Thursday, 18 June 2020

The Sleeping Gypsy, by Henri Rousseau



Henri Rousseau (1844-1910) was a largely self-taught French artist whose work was highly distinctive and very different from that of his contemporaries, particularly the Impressionists. There are elements in Rousseau’s work that are a foretaste of Dadaism and Surrealism, and he was greatly admired, late in his career, by artists such as Braque and Picasso.

Rousseau painted largely from the imagination, and many of his works are dream-like in composition with bizarre images and details. There are many technical imperfections in his work, and he was not good at portraying depth or perspective. As a result, his paintings often seem flat and static. However, on occasion he could produce something that was haunting and memorable, even with its faults. “The Sleeping Gypsy” (1897) is a case in point.

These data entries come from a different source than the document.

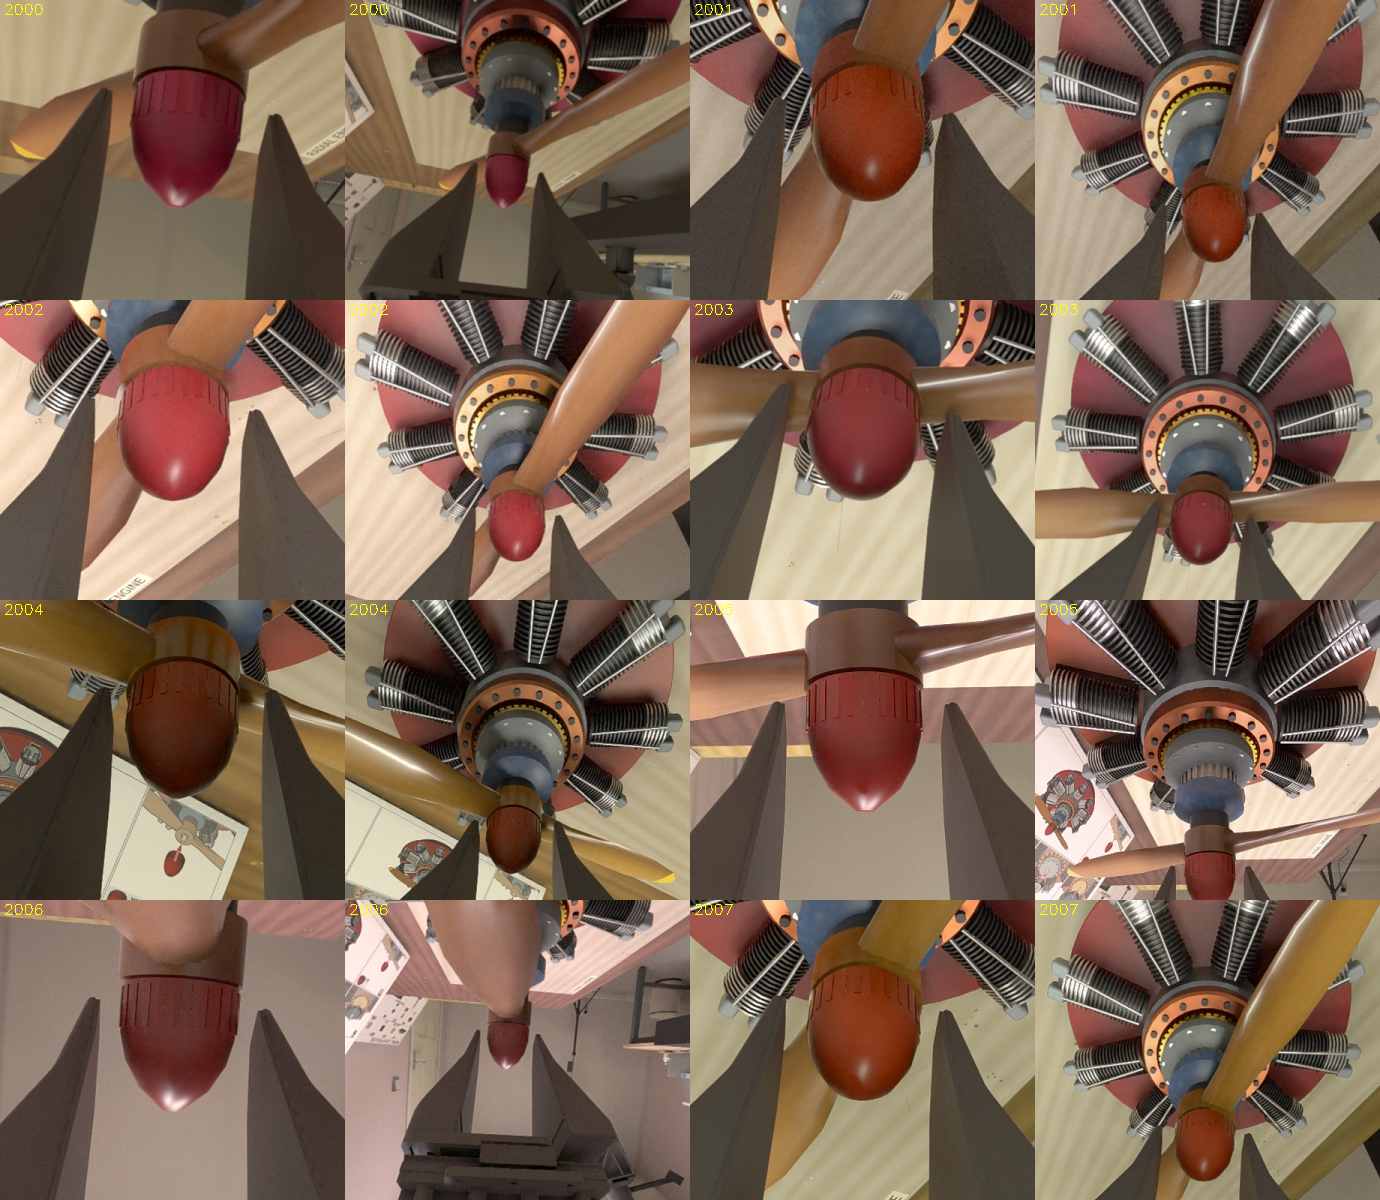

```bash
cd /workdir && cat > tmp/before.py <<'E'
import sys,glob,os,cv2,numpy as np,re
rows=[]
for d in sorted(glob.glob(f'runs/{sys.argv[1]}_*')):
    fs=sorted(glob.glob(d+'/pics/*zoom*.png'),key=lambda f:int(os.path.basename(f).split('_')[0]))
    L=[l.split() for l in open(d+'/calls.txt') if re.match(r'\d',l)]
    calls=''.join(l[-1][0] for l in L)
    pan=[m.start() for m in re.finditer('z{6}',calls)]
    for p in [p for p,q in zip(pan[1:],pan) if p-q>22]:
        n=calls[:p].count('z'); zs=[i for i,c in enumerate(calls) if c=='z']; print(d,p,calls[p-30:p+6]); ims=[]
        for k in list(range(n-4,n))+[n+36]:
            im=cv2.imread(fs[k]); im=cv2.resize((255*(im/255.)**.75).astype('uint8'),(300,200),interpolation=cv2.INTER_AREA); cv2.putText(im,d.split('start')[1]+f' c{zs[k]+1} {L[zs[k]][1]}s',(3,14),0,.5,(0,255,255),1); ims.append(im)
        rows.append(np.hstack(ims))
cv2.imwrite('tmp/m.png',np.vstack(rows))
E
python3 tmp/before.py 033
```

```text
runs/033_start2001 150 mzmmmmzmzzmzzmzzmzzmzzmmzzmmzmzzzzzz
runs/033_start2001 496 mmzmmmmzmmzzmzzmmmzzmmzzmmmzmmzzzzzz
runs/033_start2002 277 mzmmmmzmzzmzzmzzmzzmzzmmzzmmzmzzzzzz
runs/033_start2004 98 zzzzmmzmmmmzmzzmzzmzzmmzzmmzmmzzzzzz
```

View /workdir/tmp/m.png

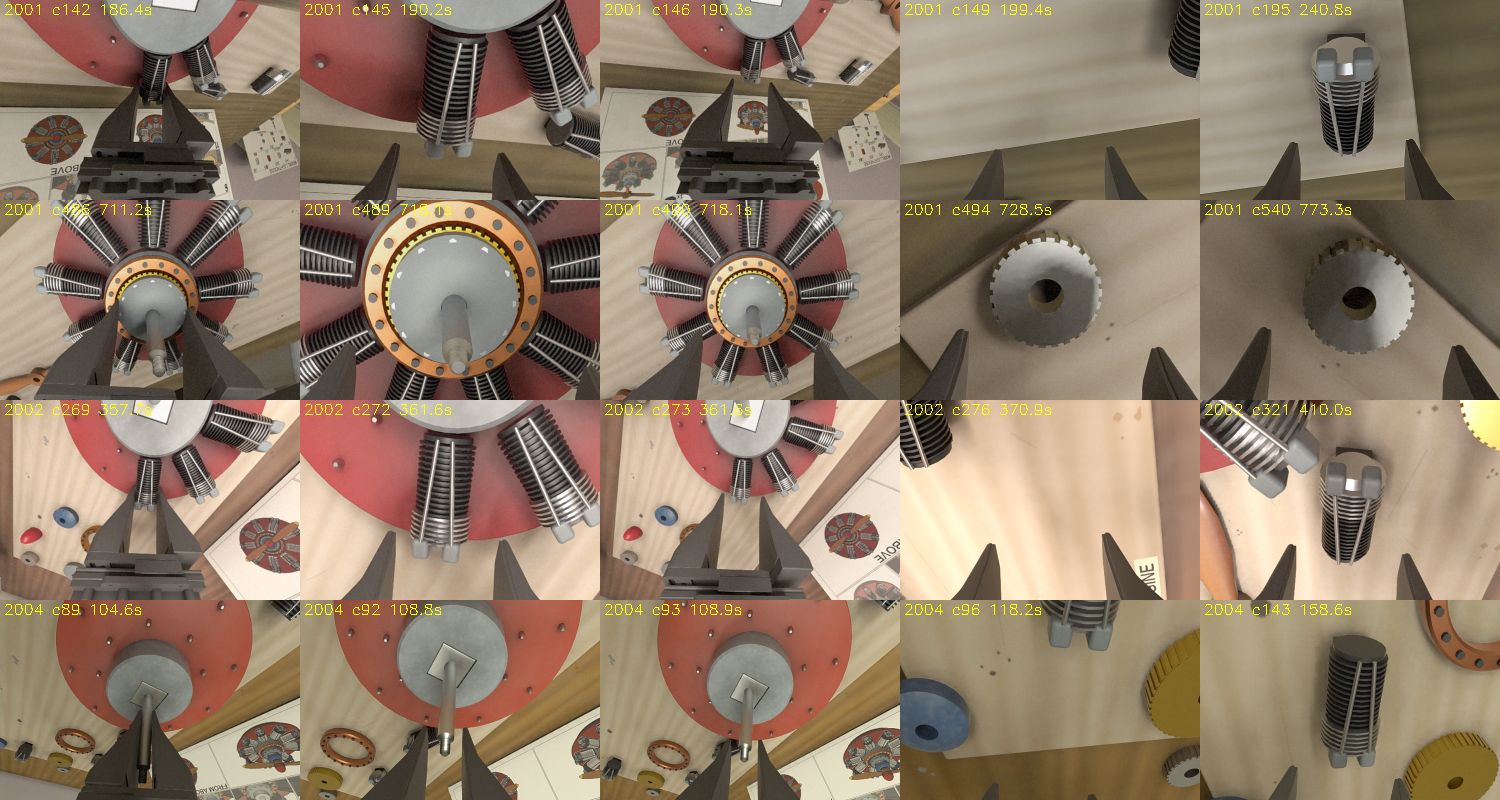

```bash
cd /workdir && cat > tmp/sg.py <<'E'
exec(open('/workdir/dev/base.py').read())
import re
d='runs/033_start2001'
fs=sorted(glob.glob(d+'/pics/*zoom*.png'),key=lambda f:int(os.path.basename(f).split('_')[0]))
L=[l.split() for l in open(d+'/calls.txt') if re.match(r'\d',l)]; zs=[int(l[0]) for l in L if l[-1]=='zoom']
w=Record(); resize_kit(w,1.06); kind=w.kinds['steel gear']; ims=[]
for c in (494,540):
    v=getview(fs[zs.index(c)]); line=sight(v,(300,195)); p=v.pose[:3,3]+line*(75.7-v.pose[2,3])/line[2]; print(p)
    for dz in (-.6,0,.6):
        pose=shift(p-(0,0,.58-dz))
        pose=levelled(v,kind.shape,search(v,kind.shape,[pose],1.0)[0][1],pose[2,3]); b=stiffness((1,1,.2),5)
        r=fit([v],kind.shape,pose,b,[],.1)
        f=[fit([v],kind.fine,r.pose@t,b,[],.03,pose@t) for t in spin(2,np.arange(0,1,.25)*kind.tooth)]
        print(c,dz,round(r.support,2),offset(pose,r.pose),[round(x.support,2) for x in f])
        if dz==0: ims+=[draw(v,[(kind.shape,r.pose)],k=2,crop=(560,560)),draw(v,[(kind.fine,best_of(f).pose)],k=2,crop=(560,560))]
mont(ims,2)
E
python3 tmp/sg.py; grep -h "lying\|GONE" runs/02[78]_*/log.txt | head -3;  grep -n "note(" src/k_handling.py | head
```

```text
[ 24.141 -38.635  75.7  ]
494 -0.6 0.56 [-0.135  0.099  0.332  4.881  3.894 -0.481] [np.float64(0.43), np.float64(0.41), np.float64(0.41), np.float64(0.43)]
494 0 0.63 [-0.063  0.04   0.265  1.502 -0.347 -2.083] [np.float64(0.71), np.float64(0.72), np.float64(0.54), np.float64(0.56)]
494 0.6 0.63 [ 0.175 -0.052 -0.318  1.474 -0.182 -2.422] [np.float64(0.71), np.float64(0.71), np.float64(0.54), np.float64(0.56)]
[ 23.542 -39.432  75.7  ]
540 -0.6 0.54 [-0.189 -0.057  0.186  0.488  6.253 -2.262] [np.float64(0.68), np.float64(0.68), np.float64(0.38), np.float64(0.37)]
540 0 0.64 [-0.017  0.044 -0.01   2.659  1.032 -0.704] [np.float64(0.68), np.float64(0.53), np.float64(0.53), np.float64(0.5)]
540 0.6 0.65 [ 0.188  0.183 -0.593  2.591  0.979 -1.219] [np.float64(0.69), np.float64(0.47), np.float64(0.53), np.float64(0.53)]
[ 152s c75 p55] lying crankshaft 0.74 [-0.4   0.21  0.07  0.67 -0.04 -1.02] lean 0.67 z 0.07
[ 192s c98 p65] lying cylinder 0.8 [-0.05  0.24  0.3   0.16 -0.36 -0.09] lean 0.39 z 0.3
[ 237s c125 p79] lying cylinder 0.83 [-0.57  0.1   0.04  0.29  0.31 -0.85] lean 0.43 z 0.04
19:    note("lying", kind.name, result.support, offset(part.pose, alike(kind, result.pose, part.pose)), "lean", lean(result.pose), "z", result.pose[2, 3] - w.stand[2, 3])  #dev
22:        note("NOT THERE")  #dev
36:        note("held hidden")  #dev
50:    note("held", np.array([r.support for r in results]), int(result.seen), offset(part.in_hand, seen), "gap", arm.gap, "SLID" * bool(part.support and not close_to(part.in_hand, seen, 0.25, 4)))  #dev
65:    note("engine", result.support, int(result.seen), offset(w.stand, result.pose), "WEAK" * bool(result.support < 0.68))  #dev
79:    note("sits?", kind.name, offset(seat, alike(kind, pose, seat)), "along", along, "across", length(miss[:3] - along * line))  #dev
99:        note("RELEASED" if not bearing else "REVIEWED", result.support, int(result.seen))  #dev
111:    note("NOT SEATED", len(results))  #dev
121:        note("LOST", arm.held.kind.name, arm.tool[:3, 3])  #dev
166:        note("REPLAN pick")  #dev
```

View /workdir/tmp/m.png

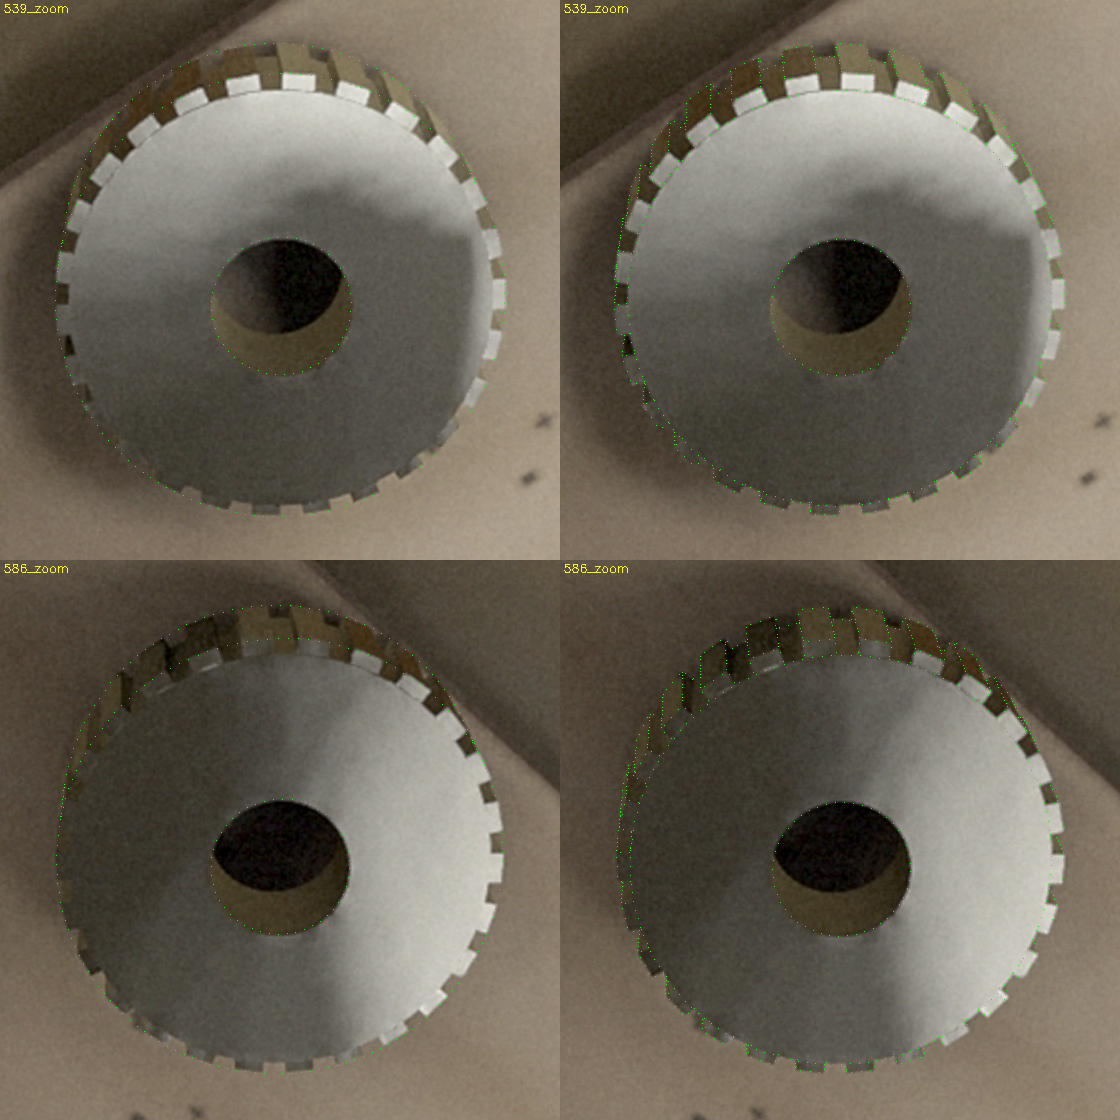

This painting dates from a time when Rousseau was beginning to achieve recognition from the art world after almost two decades of trying and failing to do so. He had a much higher opinion of his abilities than did most of his contemporaries, and had described himself two years previously as being “in the process of becoming one of our best realist painters”, which is an interesting statement in light of his use of the term “realist”. Granted, his subject matter is far removed from the classical prototypes of the more academic artists of the time, but Rousseau’s subjects and ways of painting them stretched the notion of realism further than most people would be prepared to go.

In “The Sleeping Gypsy” a young black woman, wearing a striped dress, lies on her side in a desert, with her head on a striped cushion. She has a stick grasped in her right hand, despite being asleep, and there is also a mandolin and a water jug on the ground beside her.

However, the most striking thing about his picture is the lion that occupies the centre of the canvas. The lion is standing still, looking at the woman with one round, bright eye. Its tail stands stiffly out behind it, the tuft at the end sticking upwards.

The scene is lit by a full moon, seen at the top right-hand corner of the picture, the light of which catches the lion’s mane and the fur on the edges of its back, legs and tail. The green-blue sky, the distant mountains beyond a lake, and the sand in the foreground are all bathed in its light with the colours graded in a technically impressive way.

Rousseau is best known today for his jungle scenes, in which thousands of leaves and blades of grass were painted virtually identically, in an almost obsessive way. Here, the obsession has transferred to the strips of colour on the woman’s dress, the braids of her strangely-coloured (pink) hair and the individual strands of the lion’s mane. Everything is sharply defined, with no suggestion of movement. There is no hint that anything has happened, or is about to happen.

The only lions that Rousseau would have seen in his entire life were zoo animals, as there is no evidence that he ever set foot outside France. When visiting the zoo he clearly did not take a sketchpad with him, because this lion is a very odd animal indeed. Its face is that of a sheep, and its mane consists of strands that grow forwards from a point somewhere near its shoulders.

Another oddity is how the lion is standing, with its front feet out of sight behind the dune on which the woman is lying. However, the lion appears to be staring straight at her face. There is therefore an Escher-like quality about this painting in its impossibility.

However, leaving aside its obvious faults, “The Sleeping Gypsy” is a powerful painting in its portrayal of innocence and calm beauty. The woman is defenceless, yet the lion poses no threat and is merely curious. The stillness is haunting and atmospheric, and the scene is from another world, that of the imagination, in which the unlikely combination of objects and main subjects is entirely appropriate. There is magic in the air, as there is in much of Rousseau’s work, and the painting is not let down by any technical “painterly” flaws as there often is when Rousseau’s skills are found wanting.

Henri Rousseau is usually described as a “naïve” or “primitive” artist, but it is his lack of sophistication that is the most attractive feature of his work, along with the surreal elements that are apparent in this painting and many others. Rousseau’s own innocence and self-belief come through strongly in “The Sleeping Gypsy”, a painting that is both touching and beautiful.

“The Sleeping Gypsy” is quite a large canvas, measuring 200 centimetres (79 inches) by 130 centimetres (51 inches) and it can be seen at the Museum of Modern Art (MoMA), New York.